The fifth and final step is reached when a player shows not recurrence of signs or symptoms during those drills.

OTHER PATRIOTS listed as limited for Thursday’s practice were running back Sony Michel (knee), tight end Jacob Hollister (hamstring), offensive tackle Marcus Cannon (calf) and safety Nate Ebner (knee). All were limited last week, when Cannon and Ebner both played against Houston in the opener.

EIGHT FORMER New England Patriots were among the Modern-Era nominees for the 2019 Pro Football Hall of Fame class announced Thursday.

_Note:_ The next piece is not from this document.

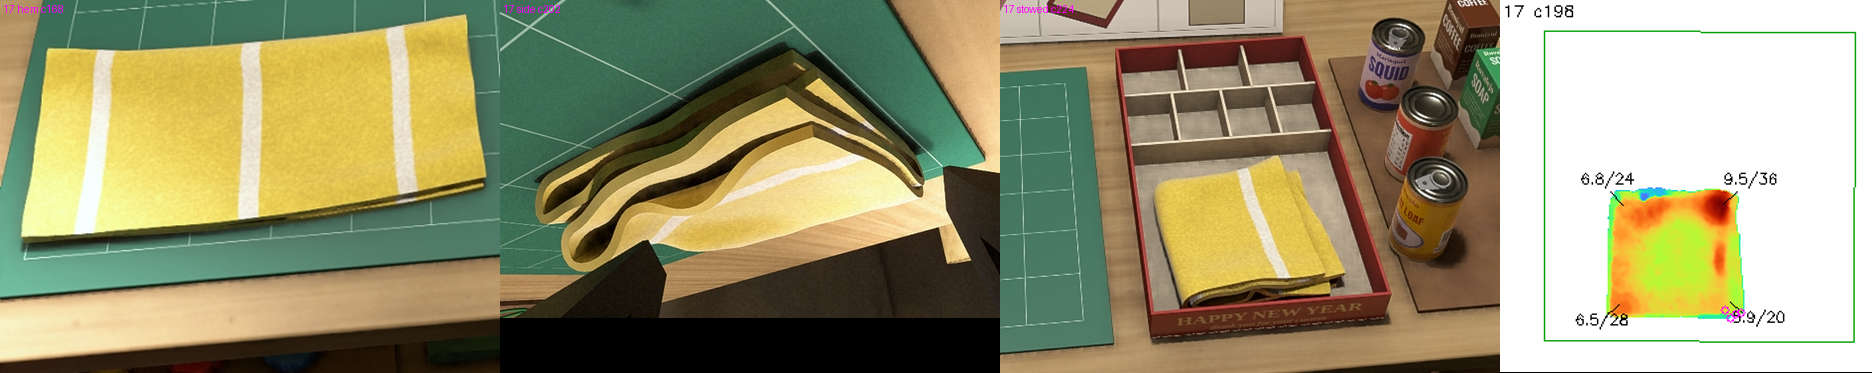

Of the 102 former players and coaches, the list includes Tedy Bruschi, Rodney Harrison, Ty Law, Willie McGinest, Richard Seymour, Corey Dillon, John Lynch and Fred Taylor. The nominees will be trimmed to 25 semifinalists this November and then 15 finalists in January.

Eight former Patriots are already in the Hall of Fame – Andre Tippett, John Hannah, Junior Seau, Curtis Martin, Mike Haynes, Nick Buoniconti, Randy Moss and Bill Parcells. Tippett was the most recent to be enshrined in 2008.

Tippett and Hannah are the only two career Patriots in Canton, as the others spent parts of their all-time careers with other franchises.

A third-round pick of New England’s in 2006, Bruschi is the only candidate who could join Tippett and Hannah in that capacity. He totaled 675 tackles, 30.5 sacks and 17 forced fumbles over a 13-year career in Foxborough. Bruschi was a member of three Super Bowl championships in 2001, 2003 and 2004, as were Law, McGinest and Seymour.

Harrison won titles with the team in 2003 and 2004. Dillon led New England in rushing during its ’04 Super Bowl run.

From a statistical standpoint, Law is the most likely of the eight to reach Canton. A five-time Pro Bowler and two-time All-Pro, Law had 53 interceptions over his career, tied for 24th-most in NFL history with Deion Sanders. That figure ranks ahead of current Hall of Famers Brian Dawkins, Ken Houston and former Patriot Mike Haynes.

After Law, Harrison (two-time All-Pro and two-time Pro Bowler) and John Lynch should receive the most consideration. Lynch never played a regular-season game in New England, but finished his 15-year career with the team during the 2008 preseason. Taylor played in 13 games for the Patriots over the 2006 and 2007 seasons.